In 2006, Dutton released his first book, The Tay Son Uprising: Society and Rebellion in Eighteenth-Century Vietnam. His latest book is a co-edited volume, Sources of Vietnamese Tradition, translates primary texts that explore the multifaceted history, culture, politics and society of Vietnam. The book, which is scheduled for release in June, is the latest title in the highly respected “Introduction to Asian Civilizations” series published by Columbia University Press.
In addition to his role as vice chair of the Department of Asian Languages and Cultures, a position he accepted in 2009, Dutton recently became chair of the Southeast Asia Council for the Association for Asian Studies. At UCLA he teaches courses on Vietnamese history and aspects of Southeast Asia. Among these is “Religion and Society in Southeast Asian,” which covers folk-religious practices, Christianity, Buddhism, Confucianism, spirit worship, Islam and Hinduism, all of which, says Dutton, have unique manifestations in Southeast Asia.

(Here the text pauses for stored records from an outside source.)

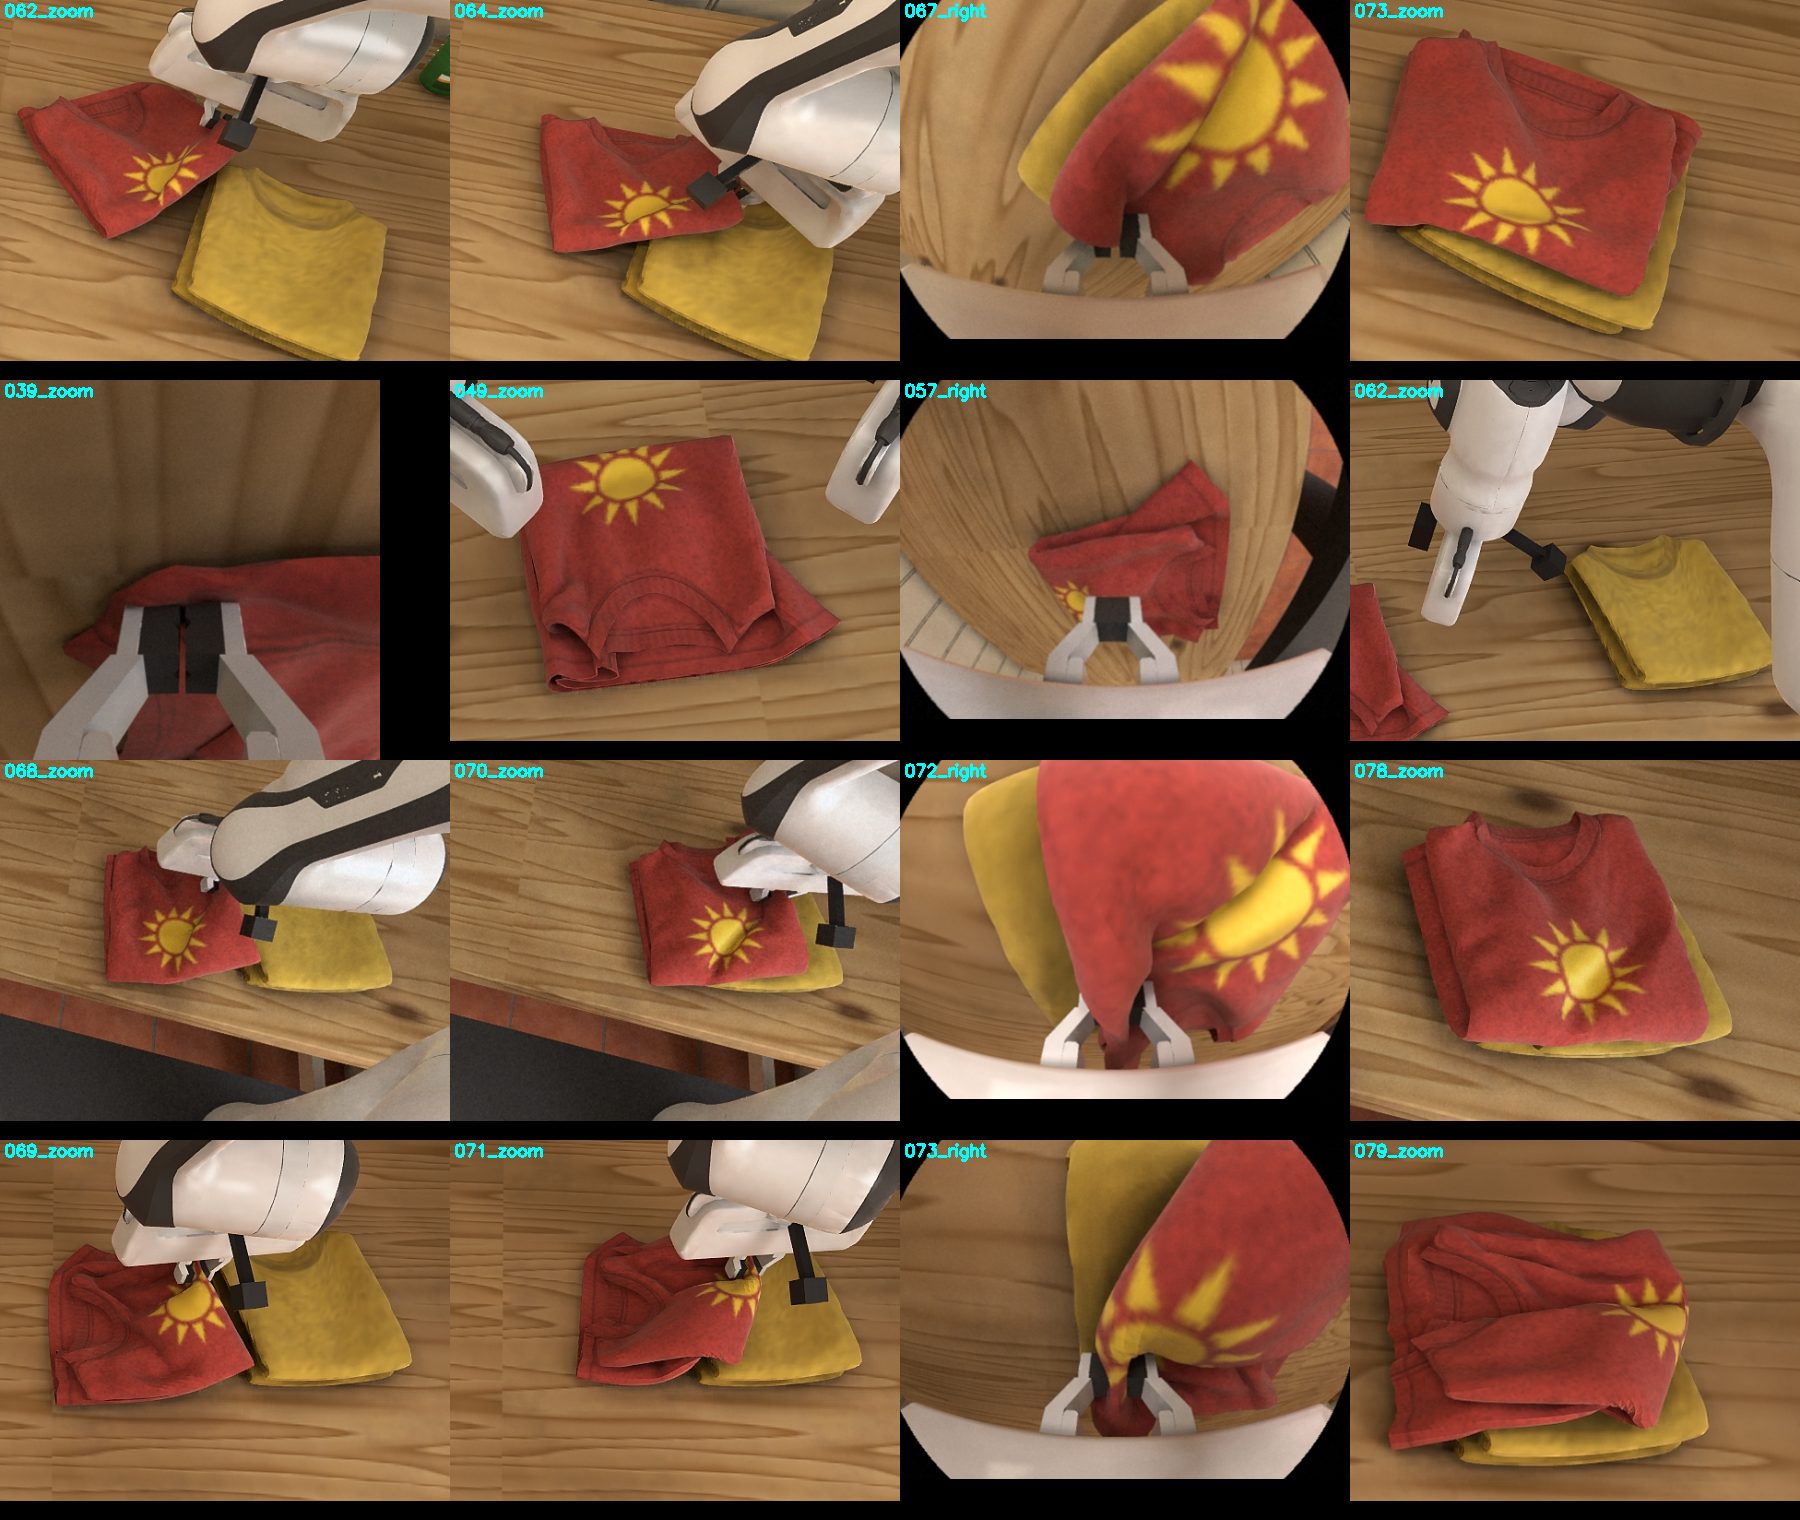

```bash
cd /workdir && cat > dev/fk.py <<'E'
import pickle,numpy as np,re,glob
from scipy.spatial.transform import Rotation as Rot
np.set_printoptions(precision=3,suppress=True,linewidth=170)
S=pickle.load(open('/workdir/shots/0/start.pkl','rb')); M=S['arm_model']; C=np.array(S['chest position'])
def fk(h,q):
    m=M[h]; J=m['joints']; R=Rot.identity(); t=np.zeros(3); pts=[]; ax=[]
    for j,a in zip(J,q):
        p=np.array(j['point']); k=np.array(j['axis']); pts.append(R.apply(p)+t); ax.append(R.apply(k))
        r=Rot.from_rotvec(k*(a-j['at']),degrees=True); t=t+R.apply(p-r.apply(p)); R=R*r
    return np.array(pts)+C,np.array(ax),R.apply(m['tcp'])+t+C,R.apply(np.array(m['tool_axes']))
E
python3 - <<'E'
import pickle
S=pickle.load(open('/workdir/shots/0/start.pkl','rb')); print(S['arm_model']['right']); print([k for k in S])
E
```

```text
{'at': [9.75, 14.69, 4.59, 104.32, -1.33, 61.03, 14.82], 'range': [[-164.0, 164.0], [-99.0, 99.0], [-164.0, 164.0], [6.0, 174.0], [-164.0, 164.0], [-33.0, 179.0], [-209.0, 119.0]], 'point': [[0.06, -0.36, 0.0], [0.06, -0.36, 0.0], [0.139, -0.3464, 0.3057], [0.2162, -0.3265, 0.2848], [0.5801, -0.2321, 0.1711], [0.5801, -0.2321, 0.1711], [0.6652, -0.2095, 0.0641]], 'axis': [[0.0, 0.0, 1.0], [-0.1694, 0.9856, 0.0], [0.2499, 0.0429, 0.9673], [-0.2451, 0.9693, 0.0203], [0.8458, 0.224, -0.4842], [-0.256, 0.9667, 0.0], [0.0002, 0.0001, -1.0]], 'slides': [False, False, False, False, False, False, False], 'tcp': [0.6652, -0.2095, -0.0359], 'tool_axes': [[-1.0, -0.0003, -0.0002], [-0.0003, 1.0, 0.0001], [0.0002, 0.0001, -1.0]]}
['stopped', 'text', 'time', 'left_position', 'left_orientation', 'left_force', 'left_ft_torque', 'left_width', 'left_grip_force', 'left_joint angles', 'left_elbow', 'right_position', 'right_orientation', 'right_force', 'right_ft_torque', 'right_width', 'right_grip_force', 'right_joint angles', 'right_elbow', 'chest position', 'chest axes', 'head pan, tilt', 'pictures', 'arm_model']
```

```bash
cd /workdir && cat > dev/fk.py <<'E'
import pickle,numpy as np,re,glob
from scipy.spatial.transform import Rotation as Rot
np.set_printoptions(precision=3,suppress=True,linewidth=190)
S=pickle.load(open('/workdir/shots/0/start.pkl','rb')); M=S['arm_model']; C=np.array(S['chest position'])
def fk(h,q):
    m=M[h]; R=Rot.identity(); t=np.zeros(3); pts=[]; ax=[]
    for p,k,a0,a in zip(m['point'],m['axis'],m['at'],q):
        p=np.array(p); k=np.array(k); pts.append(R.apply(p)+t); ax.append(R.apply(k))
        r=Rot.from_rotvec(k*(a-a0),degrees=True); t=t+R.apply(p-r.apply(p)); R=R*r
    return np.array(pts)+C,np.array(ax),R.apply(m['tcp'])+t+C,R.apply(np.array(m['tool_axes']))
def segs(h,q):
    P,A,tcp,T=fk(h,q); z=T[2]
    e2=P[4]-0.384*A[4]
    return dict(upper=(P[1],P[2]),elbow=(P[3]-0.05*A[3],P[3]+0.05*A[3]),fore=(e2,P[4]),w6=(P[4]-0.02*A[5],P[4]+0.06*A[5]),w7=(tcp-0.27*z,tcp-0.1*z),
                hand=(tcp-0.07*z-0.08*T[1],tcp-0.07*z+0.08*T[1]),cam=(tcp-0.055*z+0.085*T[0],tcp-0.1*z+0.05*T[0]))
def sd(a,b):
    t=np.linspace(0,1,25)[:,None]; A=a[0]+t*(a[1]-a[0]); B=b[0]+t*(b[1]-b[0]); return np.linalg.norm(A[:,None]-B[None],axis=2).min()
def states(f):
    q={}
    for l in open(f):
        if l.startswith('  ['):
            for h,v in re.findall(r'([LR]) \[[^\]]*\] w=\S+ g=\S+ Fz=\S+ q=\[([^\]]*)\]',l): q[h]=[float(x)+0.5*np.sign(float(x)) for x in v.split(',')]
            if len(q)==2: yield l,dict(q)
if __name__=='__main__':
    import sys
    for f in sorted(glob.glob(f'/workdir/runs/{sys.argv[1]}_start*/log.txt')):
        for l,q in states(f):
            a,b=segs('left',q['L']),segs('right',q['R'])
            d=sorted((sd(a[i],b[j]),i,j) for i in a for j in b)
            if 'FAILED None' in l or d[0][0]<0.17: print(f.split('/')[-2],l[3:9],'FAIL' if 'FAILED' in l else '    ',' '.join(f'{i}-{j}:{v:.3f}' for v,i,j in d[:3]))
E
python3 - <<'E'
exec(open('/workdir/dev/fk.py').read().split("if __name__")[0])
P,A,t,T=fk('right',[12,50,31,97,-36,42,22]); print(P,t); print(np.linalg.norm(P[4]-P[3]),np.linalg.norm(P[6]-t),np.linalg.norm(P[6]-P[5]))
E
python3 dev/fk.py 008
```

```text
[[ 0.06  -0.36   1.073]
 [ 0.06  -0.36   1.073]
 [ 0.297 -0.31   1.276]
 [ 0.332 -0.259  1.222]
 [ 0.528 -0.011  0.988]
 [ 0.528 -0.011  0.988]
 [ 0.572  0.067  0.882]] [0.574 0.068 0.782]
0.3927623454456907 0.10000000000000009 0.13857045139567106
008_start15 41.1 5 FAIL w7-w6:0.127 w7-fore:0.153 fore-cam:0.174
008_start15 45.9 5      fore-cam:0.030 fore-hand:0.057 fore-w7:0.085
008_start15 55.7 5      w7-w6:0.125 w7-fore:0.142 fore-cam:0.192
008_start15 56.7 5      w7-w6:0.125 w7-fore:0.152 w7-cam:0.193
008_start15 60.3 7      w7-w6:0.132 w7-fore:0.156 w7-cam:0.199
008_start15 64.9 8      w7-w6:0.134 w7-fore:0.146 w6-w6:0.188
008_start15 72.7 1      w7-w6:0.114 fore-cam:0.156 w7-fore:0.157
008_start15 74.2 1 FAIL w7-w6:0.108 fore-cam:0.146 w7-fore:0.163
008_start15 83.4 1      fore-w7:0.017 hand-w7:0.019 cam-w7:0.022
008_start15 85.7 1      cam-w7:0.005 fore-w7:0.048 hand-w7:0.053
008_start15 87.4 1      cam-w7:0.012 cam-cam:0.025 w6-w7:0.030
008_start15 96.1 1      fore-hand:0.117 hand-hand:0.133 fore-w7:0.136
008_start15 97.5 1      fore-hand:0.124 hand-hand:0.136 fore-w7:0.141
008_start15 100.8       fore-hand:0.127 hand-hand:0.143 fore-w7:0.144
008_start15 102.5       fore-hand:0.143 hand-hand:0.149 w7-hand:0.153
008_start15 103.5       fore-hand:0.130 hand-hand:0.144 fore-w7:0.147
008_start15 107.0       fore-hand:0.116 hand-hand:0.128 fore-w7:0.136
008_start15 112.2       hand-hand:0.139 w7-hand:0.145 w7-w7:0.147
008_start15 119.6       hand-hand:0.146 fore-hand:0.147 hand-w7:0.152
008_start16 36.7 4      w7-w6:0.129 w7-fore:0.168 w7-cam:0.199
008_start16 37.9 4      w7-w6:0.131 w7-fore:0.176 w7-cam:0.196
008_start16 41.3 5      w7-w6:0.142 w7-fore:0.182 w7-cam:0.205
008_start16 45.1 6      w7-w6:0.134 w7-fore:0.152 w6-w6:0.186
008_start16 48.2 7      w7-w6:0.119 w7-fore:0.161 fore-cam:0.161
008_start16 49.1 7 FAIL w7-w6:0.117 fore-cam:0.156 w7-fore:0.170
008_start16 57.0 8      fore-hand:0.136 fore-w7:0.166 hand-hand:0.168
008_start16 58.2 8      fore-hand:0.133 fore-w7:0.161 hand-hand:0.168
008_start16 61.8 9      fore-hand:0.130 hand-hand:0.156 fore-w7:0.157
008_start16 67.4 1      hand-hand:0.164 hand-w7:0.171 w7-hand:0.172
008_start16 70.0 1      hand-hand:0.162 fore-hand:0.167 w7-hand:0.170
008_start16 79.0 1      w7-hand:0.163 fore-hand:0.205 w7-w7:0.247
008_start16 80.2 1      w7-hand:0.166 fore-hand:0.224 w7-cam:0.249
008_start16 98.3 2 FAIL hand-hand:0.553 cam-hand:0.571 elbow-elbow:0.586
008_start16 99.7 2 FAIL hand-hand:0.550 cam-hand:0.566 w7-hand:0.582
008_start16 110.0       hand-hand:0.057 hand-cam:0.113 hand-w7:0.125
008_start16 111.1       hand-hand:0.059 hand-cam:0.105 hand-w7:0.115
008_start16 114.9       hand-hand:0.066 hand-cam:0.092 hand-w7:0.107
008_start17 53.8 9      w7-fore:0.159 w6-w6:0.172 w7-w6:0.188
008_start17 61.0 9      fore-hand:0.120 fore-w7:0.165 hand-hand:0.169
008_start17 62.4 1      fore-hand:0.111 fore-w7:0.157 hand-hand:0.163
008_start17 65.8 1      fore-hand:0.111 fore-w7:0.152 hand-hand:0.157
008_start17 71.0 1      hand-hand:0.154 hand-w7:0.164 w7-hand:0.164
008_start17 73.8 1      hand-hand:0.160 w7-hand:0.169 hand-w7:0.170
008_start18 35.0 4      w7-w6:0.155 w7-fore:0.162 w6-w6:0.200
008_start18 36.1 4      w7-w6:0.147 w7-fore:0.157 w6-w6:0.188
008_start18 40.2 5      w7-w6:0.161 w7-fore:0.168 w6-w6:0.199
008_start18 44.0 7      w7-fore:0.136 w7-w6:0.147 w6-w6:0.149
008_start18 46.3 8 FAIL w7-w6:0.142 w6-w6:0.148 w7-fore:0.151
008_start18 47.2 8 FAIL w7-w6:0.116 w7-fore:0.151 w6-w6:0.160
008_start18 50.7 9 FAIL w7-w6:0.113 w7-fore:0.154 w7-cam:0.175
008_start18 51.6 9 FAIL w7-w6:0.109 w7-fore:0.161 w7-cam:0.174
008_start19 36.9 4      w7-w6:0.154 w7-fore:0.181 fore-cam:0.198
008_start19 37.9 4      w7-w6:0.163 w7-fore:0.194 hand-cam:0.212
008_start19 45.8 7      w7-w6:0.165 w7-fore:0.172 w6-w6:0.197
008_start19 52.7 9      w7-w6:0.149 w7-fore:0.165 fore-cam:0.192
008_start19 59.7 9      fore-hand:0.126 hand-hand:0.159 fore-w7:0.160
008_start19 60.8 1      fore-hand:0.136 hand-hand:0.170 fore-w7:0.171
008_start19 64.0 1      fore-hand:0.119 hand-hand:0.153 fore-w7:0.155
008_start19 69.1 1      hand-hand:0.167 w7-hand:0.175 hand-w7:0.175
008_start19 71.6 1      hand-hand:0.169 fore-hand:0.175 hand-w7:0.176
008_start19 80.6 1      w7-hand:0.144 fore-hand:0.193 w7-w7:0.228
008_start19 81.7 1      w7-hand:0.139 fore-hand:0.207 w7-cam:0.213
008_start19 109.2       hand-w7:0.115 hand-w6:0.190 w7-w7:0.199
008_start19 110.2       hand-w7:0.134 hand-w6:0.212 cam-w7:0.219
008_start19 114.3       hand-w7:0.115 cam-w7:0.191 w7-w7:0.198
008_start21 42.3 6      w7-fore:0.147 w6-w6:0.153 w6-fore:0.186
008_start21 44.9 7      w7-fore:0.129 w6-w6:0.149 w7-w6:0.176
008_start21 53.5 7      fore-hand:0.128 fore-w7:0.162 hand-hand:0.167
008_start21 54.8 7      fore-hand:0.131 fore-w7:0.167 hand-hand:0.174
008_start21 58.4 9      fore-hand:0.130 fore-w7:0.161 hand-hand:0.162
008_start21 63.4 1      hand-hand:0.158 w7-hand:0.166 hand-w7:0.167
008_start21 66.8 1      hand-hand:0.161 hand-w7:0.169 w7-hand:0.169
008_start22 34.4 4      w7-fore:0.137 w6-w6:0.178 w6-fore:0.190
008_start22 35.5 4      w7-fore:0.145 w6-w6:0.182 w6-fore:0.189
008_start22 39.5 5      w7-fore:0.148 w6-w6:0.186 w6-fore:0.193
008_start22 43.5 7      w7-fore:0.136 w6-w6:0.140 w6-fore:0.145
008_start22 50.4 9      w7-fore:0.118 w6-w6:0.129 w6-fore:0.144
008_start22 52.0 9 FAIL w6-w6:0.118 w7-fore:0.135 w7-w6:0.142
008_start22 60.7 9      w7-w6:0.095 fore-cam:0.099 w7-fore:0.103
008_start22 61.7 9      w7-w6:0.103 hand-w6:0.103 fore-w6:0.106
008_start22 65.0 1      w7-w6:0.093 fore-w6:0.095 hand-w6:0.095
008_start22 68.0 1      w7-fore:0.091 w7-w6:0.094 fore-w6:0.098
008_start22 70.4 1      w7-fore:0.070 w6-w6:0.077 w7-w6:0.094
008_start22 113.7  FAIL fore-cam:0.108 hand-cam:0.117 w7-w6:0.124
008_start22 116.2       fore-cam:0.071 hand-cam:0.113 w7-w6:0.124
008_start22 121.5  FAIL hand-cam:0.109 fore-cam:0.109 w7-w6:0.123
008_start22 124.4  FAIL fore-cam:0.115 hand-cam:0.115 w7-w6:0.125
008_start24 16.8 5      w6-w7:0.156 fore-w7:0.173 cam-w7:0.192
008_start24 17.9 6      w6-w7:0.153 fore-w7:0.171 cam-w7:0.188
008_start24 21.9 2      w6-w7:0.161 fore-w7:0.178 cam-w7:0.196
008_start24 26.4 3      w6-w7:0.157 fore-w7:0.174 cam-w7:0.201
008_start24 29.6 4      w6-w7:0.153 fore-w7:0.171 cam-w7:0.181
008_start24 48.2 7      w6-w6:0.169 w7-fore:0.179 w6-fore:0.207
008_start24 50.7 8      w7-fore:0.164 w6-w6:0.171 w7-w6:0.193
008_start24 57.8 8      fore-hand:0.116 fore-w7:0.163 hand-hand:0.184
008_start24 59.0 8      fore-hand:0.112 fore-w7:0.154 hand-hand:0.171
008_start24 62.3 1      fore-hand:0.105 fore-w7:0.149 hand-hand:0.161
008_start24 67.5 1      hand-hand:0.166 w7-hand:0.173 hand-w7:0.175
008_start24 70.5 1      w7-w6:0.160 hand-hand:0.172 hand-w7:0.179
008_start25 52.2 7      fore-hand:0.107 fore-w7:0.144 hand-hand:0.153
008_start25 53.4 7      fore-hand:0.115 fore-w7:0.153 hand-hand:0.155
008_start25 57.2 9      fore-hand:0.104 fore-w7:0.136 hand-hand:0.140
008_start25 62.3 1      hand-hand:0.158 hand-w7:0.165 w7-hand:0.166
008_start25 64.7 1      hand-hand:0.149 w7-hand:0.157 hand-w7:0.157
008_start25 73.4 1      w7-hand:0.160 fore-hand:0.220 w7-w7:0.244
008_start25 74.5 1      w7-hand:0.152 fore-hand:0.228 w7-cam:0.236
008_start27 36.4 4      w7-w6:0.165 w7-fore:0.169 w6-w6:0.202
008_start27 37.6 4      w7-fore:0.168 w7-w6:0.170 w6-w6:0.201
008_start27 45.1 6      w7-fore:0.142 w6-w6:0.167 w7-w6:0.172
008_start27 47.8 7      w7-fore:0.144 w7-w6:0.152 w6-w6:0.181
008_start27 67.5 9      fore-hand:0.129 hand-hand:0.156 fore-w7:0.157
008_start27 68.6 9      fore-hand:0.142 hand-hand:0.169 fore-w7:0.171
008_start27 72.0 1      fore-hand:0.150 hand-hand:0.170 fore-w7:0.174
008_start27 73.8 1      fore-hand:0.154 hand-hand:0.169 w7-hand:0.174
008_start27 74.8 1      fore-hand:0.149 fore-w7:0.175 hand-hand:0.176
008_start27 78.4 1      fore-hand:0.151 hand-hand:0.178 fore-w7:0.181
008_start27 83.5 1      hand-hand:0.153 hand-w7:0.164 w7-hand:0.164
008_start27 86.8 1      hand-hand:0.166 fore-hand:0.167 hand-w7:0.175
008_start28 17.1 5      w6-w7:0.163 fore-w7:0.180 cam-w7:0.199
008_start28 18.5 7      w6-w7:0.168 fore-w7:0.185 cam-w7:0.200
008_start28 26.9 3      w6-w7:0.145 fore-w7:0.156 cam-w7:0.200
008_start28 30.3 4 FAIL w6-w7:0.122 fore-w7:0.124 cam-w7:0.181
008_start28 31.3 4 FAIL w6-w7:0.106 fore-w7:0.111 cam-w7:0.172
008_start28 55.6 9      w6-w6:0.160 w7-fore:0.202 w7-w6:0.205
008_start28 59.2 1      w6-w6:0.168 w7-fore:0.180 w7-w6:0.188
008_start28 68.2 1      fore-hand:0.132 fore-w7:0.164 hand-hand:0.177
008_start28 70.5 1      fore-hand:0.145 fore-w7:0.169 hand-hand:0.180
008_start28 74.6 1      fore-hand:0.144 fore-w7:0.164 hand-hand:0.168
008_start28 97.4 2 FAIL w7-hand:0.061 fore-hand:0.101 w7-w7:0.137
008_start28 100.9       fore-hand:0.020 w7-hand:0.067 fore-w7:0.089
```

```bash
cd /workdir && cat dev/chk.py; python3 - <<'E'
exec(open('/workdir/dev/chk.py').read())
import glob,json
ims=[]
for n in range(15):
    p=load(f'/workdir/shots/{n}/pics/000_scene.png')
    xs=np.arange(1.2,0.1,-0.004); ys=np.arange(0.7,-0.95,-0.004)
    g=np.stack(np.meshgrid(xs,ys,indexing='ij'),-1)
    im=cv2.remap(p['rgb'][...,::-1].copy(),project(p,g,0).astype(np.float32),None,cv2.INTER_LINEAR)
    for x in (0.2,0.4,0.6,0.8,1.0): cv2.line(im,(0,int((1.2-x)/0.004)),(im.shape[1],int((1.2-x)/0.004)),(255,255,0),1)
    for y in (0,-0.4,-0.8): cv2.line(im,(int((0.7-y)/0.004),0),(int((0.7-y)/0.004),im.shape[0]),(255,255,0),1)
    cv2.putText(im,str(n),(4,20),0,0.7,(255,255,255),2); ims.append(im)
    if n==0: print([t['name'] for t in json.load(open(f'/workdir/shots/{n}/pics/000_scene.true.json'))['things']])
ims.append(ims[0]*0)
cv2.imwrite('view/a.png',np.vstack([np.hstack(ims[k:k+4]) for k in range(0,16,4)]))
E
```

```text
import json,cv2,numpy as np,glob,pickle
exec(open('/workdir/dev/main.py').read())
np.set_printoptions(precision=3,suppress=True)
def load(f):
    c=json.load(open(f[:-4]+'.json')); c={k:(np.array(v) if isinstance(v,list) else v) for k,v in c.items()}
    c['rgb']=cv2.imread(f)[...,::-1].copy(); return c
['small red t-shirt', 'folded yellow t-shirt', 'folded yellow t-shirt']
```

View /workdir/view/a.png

Dutton is also involved with planning and organizing a number of the free public talks offered by the UCLA Center for Southeast Asian Studies, which promotes innovative, interdisciplinary teaching and scholarship, and sponsors research, student scholarships and fellowships, language instruction, public lectures and conferences, and outreach to schools and communities.
This includes talks by Lan Chu, an associate professor of diplomacy and world affairs at Occidental College, who discuss ed religious protest in Vietnam on May 9 and Muhamad Ali, an assistant professor of religious studies at the University of California, Riverside, who spoke about diversity of religious pluralism in Indonesia on May 15.